AD: Now I need to go rewatch it. I definitely noticed the longer takes. It makes you uncomfortable.
EB: I never want to be a flashy cinematographer. It takes you out of the story. But the movie should be making you more stressed. Hopefully by the end of the movie, the credits roll, and you’re like, oh wow, I haven’t taken a breath in the last few minutes.
AD: This isn’t a typical movie about capital punishment, in that it isn’t as much concerned with the process, like Just Mercy is, as it is with the aftermath. How much did that affect your shooting choices?
EB: What’s difference about Clemency as opposed to other movies that have taken place in the capital punishment system is the fact the main character is just someone who works there. It’s just her job.
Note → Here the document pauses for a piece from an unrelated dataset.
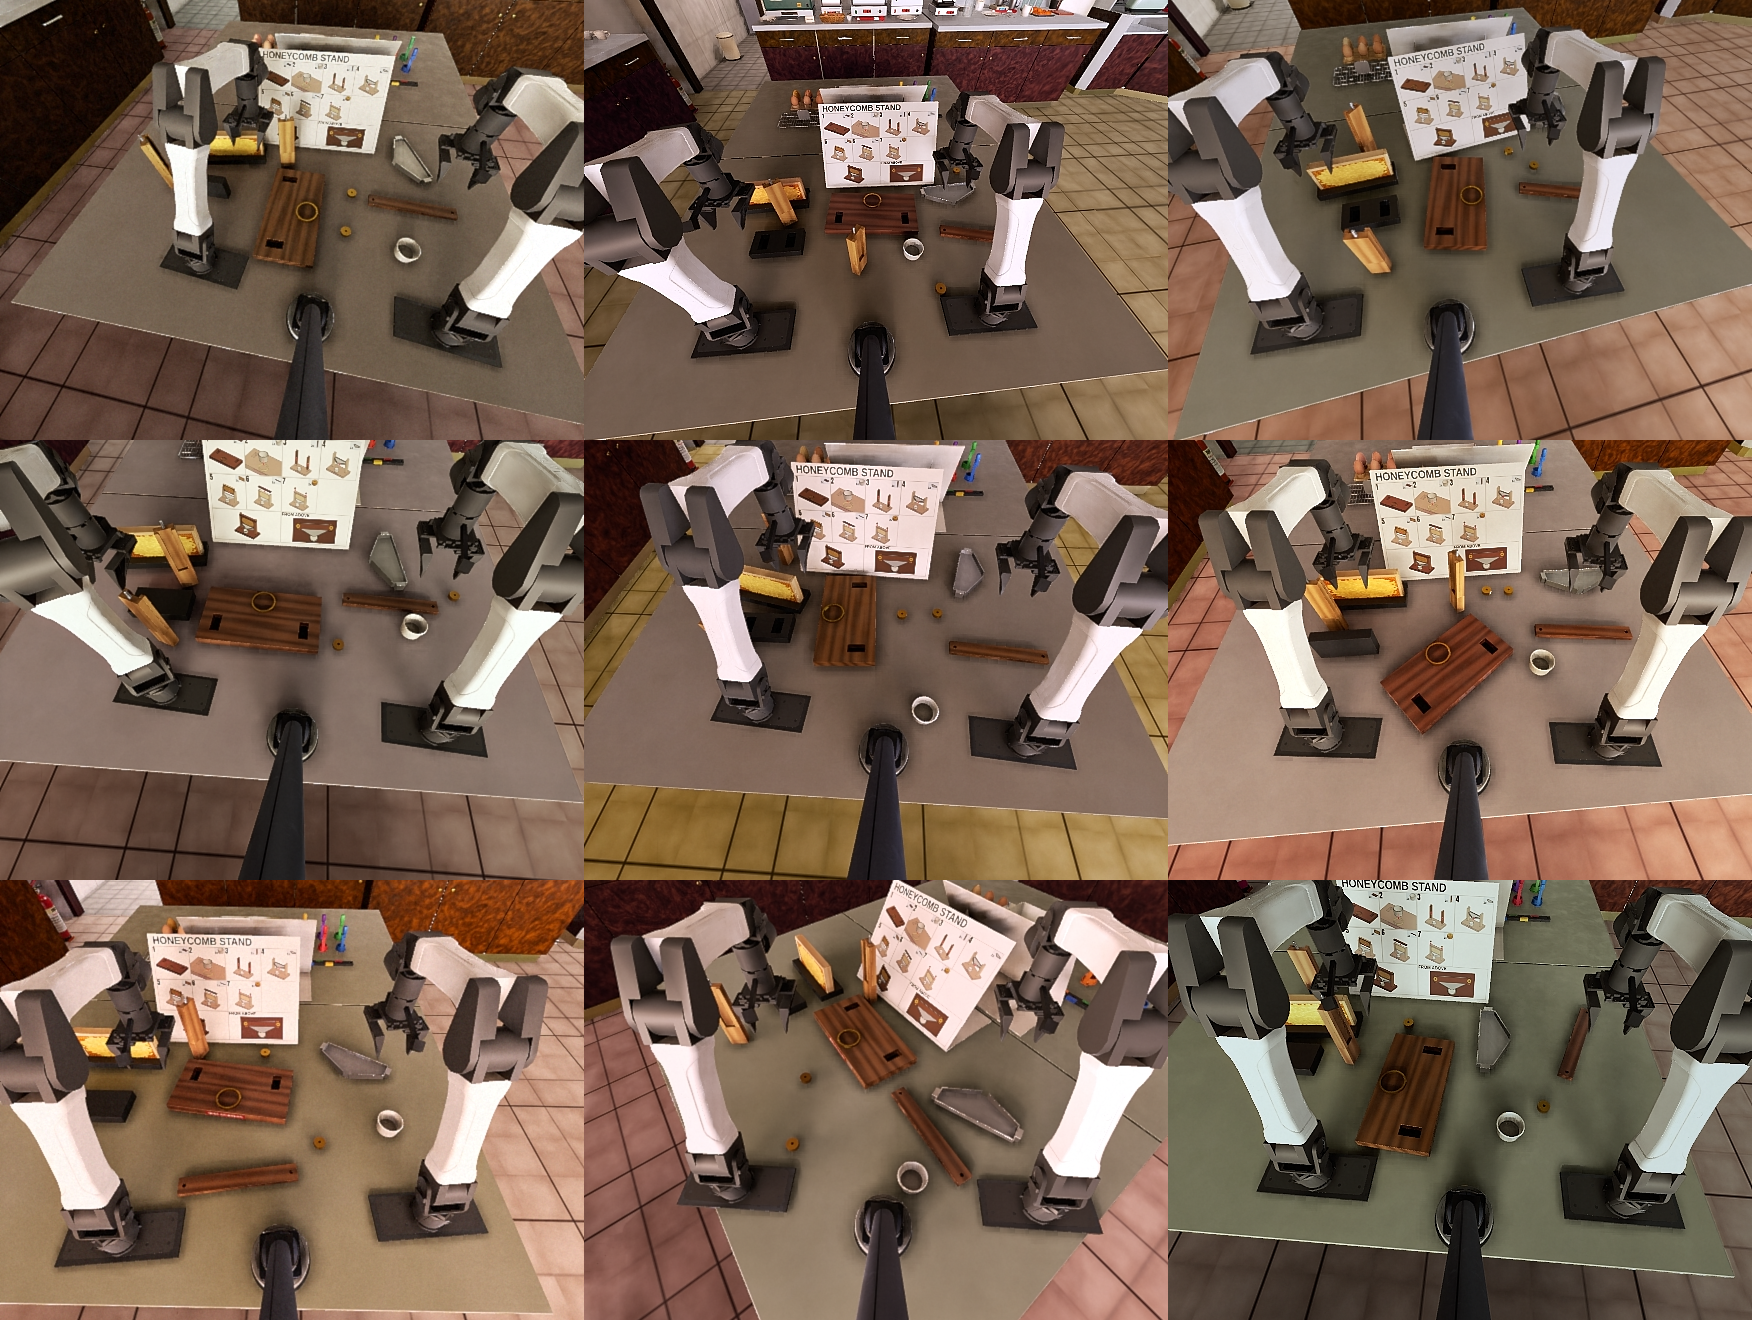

That definitely influenced us when looking for locations. In a lot of prison movies, and this isn’t knocking any other films, they lean heavily into that romanticized vision of a prison. Brick and swinging pendant lights. That type of aesthetic is not what a modern prison is. Modern prisons are essentially like office blocks. They’re workplaces for people, and they’re really just sterile. Because the story focuses so much on Bernadine and her journey, that was important to us to let the space fall away and show it as it is, to blend office worlds. Which hopefully we achieve.
AD: Yeah, you totally do. There are so many shades of blue and gray. Even her clothes match the prison sometimes, which is weird. Did you have discussions about the colors you wanted to include?
EB: Pre-production took place in a small office, so any time someone had an idea, you’d walk four steps into a person’s room and discuss it. We had a lot of discussions about the carpet in her [Bernadine’s] office, what color it had to be. Because it’s this awful green, which we tried to match the carpet in her office with the green paint on the walls in the prison, to bring a little bit of the prison into her office. If you notice, the last scene, she’s wearing white, which is kind of her escaping.
AD: Why do you think Bernadine continues to stay in this role as warden?
EB: I think she’s fought so hard to get it that she doesn’t want to let it go. It becomes this thing where her career is defining who she is. I’m not sure there is a Bernadine separate from the prison. I think it becomes that scary thing, if I walk away from this, who will I become?
AD: The film has an unidentified location, and it feels like this could take place in any state. What did you do to make it feel so universal?
EB: We purposefully didn’t set a location. It’s Anywhere, USA. Part of that is to speak to the universality of the process and how it’s not really about where you are. It’s to not give you any handle outside of the prison to hold onto. Another part of it is that Chinonye was specifically trying not to make a film about one state. She was very clear about it. She didn’t want it to be about the death penalty in Florida or Texas. It was much more about the sameness of this process, because essentially there is one Bernadine per state. She didn’t want to make commentary.
Clemency will be in theaters December 27.